For two years, I worked for the Rutgers Football program under the direction of Kyle Flood. In my time there, beginning with the 2014 season, there was a universal thought amongst my co-workers and college football fans that Kyle Flood was in over his head leading the Rutgers Football team program as it entered one of the most competitive divisions in college football, the Big Ten East.
Sure, we thought we could become bowl eligible, but we did not expect to exceed that. These many doubts proved to be true, and Kyle Flood’s tenure as the head coach of the Rutgers Football team proves what Seth Godin wrote in Tribes: “If you don’t have the ability to lead, it can be dangerous to try.”
From 2012-2015, During his time leading the program, the team endured twelve total arrests, involving ten different players. Also, Kyle Flood himself was found guilty of academic misconduct after violating university code when attempting to lobby for a player’s grade to be improved to make the player eligible for the upcoming season.
All of these occurrences over a four-year period led to his failure as a leader and dismissal from his position as head coach of the football program.
I believe that these issues can ultimately boil down to failure in communication at the organizational level. Successful communication relies on a level of trust within an organization, which will keep a singular focus and allow for collaboration amongst it’s members.
I found that there were failures at both the internal and external levels. Internally, communication within the program was poor. For example, Coach Flood always stated in the off-season that we were “competing for a Big Ten Championship.” That was simply not a realistic message to give to his team as those hopes were usually dashed three weeks into the season.
It was these types of unattainable goals that ultimately lead to establishing a culture of failure.
Externally, Coach Flood explicitly attempted to distort the truth in the academic scandal that ultimately led to his firing. When asked why he used a private email account instead of his university registered account, he said, “The issue with the private email was really just to protect the student-athlete, a student-athlete whose academic record had always been, to some degree, on public display when it shouldn’t have been.”
If a player is in good academic standing, then their academic record would never have been a topic. This player was not in good standing, and by saying this, Flood not only removed his athlete’s responsibility for being a topic of media coverage but also hid the real reason for using a private email, which was likely to erase any trail of his wrongdoing. This failure of external communication furthered an already negative perception of his leadership within the program.
None of these failures became so clear to me until I got the opportunity to operate under the new coaching staff at Rutgers University lead by Chris Ash.
After watching just one practice I saw that, as Simon Sinek wrote in Start with Why, “there are leaders, and there are those who lead.”
A leader, Kyle Flood, is merely someone who holds a position by title. But someone who leads, Chris Ash, can be any person, regardless of a title, that does what is needed to be done. The simplicity of Coach Ash’s messages and central theme of accountability are extremely refreshing adjustments from the far reaching goals of the Kyle Flood Era.

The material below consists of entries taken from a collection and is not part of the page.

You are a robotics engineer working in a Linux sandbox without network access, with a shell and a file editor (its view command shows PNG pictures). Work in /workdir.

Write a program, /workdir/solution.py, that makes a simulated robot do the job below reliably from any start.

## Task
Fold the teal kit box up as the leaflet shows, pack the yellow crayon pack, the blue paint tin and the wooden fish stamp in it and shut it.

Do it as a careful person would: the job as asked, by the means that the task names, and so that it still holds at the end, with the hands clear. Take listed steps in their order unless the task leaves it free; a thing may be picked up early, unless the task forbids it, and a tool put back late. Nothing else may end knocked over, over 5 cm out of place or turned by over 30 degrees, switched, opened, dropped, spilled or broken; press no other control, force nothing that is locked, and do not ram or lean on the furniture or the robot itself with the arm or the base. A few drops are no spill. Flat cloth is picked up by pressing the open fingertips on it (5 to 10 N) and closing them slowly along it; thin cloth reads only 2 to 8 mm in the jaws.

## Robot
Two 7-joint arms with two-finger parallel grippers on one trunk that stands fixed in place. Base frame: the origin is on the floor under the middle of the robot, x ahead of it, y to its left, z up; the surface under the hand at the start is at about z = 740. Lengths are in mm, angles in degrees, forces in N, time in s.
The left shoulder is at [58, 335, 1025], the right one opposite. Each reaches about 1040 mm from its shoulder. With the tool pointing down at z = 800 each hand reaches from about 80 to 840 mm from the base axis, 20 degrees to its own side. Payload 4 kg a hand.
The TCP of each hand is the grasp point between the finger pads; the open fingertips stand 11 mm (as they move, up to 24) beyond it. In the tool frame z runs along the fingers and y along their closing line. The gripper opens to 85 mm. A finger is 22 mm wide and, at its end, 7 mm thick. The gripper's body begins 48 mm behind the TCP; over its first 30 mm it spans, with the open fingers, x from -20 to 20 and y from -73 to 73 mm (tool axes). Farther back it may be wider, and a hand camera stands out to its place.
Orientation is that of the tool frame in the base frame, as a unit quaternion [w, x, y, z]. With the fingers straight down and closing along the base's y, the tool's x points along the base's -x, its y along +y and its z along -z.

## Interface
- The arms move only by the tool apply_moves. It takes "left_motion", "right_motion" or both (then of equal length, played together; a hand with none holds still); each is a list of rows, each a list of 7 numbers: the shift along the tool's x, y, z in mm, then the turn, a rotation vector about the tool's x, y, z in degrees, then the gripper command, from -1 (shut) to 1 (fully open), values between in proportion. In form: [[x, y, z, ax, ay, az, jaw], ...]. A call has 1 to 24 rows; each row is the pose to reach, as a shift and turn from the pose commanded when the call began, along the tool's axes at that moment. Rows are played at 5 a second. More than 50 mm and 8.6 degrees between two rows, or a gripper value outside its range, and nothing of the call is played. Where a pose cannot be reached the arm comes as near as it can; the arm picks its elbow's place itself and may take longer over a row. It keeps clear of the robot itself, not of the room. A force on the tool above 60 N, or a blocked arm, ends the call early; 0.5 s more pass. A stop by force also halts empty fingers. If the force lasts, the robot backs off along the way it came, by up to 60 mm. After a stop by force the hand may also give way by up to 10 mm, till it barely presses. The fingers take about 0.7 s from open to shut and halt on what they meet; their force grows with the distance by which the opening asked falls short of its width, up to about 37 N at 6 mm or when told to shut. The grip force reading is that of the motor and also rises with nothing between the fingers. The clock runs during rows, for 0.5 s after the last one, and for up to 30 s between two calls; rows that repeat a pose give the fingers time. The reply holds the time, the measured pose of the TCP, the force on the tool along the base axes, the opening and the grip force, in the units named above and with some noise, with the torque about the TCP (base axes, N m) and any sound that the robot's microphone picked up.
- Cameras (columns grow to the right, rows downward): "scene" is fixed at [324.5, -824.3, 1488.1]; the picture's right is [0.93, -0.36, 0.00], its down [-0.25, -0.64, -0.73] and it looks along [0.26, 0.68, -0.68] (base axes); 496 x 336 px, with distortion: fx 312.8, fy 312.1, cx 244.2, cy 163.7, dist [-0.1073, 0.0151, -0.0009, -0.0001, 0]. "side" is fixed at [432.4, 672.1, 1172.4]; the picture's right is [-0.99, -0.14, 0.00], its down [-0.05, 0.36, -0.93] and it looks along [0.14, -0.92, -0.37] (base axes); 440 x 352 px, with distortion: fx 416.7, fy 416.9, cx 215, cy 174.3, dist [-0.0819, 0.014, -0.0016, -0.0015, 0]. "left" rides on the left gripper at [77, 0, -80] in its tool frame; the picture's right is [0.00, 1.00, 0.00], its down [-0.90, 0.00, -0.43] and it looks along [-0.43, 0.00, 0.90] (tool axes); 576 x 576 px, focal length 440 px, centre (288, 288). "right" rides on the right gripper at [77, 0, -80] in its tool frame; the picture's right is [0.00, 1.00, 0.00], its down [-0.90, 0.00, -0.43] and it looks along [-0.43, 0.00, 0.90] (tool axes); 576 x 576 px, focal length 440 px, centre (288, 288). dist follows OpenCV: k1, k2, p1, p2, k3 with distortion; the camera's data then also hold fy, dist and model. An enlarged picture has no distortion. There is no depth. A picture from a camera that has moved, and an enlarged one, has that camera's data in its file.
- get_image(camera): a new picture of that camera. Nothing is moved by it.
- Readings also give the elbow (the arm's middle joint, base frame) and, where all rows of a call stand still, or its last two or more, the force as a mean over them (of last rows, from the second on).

This is evident in the way the staff delivers information to the team, fans, and media. At his introductory press conference, Coach Ash clearly showed how his style contrasts to that of Kyle Flood.
When asked if winning championships was a realistic goal for his program, he answered, “we’re not going to make a lot of goals that talk about results with winning games and championships. We’re going to worry about making goals that make us better tomorrow than we were today.”
“It’s about getting better every single day,” he said.
Being present at practices this winter, I can honestly say that he has stuck to this quote every day. Therefore, there is better internal and external communication in the Rutgers Football program.
In addition to an improvement in communication, Coach Ash also shows that he has begun the process of finding a path to greatness by confronting the brutal facts of the program’s current reality. It is ultimately a fact that Rutgers will not win the Big Ten this year, and Coach Ash accepts that.
But he is willing to focus on the things that he feels he can control and make his players more capable of becoming champions. He does this simply by holding them accountable and demanding maximum effort. I have personally been inspired by his messages without having a conversation with him, and I feel motivated to be a better person by having the opportunity to be in his presence.